Back in 2018 after graduating from uni, I got a job at a very famous bank, where I was placed into a team with one of the heaviest workloads in the whole department.
There was so much work my teammates and I would mostly tabao and eat lunch at our desks, and we were OTing like everyday. I only managed to stay with them 9 months but I vividly recall crying in the atas toilet and crying on the grab home at 2am every month end.
I had nightmares, mood swings, panic attacks before month end and fell sick very often from burning the midnight oil. I had sought advice from my family and boyfriend but they just told me to stop being such a pussy. (Great support system right)
Because I was always applying for jobs, I had to secretly attended my job interviews during my lunch break, lying to their HR that my current job didn’t allow me to learn much and other excuses (just employ me plsss). I think I attended close to 15 interviews before landing a FT offer at an MNC, and the HR assured me they adopted a good work life balance culture.
I deliberated this offer for awhile as I wanted to see if there were better ones. At that time my mother had to suddenly undergo surgery so I requested to take leave to look after her. My manager said no. The leave quota had already been filled so I had to work.
That was the final straw for me.
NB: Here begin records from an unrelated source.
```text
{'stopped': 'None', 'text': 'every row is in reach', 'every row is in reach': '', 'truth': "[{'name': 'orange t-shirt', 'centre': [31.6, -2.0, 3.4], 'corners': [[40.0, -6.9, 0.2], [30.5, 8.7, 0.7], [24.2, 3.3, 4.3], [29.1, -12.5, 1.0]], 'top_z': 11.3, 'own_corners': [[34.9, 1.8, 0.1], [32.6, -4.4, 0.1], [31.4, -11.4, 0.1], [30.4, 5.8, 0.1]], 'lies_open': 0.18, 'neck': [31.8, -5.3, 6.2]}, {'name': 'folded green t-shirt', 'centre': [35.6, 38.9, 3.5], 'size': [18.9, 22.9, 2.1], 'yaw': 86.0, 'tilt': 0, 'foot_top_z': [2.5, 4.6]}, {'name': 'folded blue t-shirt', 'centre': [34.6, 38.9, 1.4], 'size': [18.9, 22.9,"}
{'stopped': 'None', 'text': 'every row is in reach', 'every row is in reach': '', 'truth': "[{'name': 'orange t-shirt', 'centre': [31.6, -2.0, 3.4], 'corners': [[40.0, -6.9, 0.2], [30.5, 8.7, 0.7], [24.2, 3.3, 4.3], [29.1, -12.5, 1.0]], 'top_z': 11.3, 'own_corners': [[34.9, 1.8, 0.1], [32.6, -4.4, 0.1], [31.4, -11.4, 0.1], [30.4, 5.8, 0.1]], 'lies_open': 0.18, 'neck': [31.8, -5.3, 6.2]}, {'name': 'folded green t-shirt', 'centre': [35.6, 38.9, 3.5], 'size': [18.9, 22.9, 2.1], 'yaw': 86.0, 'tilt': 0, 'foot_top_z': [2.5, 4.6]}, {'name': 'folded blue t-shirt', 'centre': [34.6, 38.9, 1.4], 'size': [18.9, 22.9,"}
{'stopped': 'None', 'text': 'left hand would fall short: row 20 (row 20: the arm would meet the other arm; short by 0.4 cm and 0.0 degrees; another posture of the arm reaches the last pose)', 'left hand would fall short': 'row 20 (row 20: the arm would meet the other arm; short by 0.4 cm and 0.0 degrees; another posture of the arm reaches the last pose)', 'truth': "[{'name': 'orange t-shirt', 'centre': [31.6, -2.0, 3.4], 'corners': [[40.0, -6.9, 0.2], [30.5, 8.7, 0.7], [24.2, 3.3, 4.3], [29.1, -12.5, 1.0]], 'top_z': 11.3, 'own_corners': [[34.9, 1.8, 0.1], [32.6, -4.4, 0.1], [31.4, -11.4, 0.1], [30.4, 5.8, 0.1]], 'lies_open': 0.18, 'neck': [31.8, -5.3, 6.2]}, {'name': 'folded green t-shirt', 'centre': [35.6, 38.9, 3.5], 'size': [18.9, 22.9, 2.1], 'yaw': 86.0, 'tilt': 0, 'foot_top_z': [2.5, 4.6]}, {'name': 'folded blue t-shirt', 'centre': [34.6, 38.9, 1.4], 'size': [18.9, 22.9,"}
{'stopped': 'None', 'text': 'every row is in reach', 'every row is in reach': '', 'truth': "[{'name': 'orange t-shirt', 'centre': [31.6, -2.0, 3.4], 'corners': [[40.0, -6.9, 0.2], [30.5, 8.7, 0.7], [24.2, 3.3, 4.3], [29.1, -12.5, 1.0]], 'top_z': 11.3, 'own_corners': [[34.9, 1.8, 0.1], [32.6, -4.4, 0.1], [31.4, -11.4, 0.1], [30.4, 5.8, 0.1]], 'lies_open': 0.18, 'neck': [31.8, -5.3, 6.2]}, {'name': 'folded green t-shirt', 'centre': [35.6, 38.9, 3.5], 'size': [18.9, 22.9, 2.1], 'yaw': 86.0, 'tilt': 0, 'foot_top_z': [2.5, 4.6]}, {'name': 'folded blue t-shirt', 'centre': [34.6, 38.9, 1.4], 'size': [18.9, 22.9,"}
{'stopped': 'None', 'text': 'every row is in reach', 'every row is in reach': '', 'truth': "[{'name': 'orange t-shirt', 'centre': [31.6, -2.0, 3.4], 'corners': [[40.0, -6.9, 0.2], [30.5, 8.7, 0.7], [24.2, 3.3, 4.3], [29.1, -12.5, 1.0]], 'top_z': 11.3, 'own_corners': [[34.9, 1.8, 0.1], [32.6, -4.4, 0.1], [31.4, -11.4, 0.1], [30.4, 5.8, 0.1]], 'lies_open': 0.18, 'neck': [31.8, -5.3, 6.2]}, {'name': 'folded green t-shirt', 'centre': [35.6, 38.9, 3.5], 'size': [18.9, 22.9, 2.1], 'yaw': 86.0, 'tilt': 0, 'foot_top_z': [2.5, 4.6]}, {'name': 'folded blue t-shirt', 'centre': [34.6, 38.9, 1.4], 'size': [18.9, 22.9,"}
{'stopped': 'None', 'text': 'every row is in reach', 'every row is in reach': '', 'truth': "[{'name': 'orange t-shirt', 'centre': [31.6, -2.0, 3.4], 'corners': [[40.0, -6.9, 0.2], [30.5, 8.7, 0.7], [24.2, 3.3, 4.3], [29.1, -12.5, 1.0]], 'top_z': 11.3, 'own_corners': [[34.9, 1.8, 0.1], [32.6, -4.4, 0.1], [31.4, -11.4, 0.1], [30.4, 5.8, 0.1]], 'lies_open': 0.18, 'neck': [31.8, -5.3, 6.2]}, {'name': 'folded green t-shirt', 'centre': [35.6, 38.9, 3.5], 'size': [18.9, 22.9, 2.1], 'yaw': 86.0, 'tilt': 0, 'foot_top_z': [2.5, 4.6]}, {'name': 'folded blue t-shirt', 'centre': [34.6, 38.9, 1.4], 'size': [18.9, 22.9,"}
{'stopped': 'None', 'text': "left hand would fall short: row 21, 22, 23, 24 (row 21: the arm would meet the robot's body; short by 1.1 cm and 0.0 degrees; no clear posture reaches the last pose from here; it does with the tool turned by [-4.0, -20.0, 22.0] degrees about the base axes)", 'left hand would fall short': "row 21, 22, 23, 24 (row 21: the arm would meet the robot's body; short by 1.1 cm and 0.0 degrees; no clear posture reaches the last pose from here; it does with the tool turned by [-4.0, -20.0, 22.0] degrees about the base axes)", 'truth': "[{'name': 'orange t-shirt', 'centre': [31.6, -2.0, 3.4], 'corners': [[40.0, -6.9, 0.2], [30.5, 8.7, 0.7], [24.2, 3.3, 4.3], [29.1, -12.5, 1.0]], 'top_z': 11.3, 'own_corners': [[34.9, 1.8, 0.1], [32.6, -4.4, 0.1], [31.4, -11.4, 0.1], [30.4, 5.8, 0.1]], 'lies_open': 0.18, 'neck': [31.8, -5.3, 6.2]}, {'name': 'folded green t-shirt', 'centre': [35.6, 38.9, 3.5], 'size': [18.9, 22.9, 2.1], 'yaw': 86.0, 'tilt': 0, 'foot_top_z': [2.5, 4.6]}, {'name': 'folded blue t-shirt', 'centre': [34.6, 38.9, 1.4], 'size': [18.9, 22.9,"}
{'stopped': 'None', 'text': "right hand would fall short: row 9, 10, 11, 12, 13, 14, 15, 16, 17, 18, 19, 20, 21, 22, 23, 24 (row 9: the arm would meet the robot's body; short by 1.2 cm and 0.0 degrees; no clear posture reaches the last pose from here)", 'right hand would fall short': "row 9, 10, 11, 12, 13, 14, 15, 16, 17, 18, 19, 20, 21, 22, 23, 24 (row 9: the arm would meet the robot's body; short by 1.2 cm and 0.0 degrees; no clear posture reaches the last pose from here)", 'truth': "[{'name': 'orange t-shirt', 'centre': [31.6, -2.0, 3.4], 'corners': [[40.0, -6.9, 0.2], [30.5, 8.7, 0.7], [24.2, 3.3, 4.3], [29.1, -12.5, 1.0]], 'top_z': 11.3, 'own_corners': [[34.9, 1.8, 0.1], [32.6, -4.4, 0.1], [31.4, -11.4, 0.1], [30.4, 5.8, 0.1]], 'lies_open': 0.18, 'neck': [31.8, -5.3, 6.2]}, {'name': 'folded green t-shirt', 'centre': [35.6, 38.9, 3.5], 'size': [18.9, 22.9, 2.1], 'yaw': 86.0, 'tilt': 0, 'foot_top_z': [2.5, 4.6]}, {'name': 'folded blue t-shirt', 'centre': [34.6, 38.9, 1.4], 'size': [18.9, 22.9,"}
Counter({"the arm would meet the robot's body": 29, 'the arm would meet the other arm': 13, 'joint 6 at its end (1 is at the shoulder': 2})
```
To me I had been working for 8 months, OT-ing daily, suffering so much and my manager was indirectly saying “work comes first, I don’t care about your family”.
I stepped outside my office and used my phone to email the other company accepting their offer, went back to my desk and did what had only been a dream to me since week 2.
I copied a resignation template off Google, typed in my notice period with my last day of service, printed it and handed it to my manager. It was 31 Dec 2018, what a way to start the new year right.
Served my notice, got out of that hellhole and started my next job at the MNC and I’m still working here today. I really love what I do now and am so much happier. Plus I get to leave work at 5pm on the dot 今天明天every天 yayy. Absolutely zero regrets quitting my previous job.
I’d say that if you’re financially able to sustain yourself in the next 6 months pls do your mental health a favour and leave. But before you start on your next job ask yourself what is the problem with your current role. Do you not like the type of work? The people? The amount of work? The culture? etc…
Once you can identify the issue, address it in your next job interview, see what your prospective employer has to say and gauge if you’re a good fit for the role.